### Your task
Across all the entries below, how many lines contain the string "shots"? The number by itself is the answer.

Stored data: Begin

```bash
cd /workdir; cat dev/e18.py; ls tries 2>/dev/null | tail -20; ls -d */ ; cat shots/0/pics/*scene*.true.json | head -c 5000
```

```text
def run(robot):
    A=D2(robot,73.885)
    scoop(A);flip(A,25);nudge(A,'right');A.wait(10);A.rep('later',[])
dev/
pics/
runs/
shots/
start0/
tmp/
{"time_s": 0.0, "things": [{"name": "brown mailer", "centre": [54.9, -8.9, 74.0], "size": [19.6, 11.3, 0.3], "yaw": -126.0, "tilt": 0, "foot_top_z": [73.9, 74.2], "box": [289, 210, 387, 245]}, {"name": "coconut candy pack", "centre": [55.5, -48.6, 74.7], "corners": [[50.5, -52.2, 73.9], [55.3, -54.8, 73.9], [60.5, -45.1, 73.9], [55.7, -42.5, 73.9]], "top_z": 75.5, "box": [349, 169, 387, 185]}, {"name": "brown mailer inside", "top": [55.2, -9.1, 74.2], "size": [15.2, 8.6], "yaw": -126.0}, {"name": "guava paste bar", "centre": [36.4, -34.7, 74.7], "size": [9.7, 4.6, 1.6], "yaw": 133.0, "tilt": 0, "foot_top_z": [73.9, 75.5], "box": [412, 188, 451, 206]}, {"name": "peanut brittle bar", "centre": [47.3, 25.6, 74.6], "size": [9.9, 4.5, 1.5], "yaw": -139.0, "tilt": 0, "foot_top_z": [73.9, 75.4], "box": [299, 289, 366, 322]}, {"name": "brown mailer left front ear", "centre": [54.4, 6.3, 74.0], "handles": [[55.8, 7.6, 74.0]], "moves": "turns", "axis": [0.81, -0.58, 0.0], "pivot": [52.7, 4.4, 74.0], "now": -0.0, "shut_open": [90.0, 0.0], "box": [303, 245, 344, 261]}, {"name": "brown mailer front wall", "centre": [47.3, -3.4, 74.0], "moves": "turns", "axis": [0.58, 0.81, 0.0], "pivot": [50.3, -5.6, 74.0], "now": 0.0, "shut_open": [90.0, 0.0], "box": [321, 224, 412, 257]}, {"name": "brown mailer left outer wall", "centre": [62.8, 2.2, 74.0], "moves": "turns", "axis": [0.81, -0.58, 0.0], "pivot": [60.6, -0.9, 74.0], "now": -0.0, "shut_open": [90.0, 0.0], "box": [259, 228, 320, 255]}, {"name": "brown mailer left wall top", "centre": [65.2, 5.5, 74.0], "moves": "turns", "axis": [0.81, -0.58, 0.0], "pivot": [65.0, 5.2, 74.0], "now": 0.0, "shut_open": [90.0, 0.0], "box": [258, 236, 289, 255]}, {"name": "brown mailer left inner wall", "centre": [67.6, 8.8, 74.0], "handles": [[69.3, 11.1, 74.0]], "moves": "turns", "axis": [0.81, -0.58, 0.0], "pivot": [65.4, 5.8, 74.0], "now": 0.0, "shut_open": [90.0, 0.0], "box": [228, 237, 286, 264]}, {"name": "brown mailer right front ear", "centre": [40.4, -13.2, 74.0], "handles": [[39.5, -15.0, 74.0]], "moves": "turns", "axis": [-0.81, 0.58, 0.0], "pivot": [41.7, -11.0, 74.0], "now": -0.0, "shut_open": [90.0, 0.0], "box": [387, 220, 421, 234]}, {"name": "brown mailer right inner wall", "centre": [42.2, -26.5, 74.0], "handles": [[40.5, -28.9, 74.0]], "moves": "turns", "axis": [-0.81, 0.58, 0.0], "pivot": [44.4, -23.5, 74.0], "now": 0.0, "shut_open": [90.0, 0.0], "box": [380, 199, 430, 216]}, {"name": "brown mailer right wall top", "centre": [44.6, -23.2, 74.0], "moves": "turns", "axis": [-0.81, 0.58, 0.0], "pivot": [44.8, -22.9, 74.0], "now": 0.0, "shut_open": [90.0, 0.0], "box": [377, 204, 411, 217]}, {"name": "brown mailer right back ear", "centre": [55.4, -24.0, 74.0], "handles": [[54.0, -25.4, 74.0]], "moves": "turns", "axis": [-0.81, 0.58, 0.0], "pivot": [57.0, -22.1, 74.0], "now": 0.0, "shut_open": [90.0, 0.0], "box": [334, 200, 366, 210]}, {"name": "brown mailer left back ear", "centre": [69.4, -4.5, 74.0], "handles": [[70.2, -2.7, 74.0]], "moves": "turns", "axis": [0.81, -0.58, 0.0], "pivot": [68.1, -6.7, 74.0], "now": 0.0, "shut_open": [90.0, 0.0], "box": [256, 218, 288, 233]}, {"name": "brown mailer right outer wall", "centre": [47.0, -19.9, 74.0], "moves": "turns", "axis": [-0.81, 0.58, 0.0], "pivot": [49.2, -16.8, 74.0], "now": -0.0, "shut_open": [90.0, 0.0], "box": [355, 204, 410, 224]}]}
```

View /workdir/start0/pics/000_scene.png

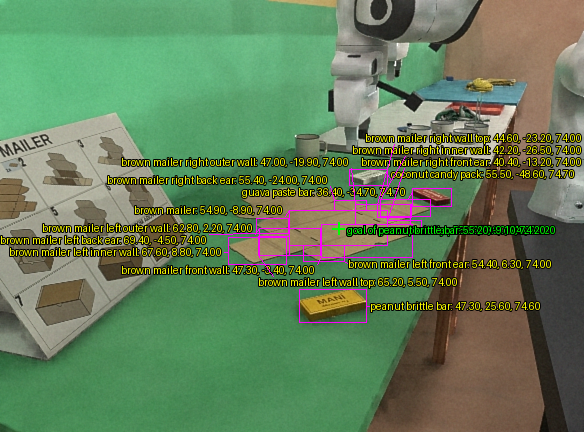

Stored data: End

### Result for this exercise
2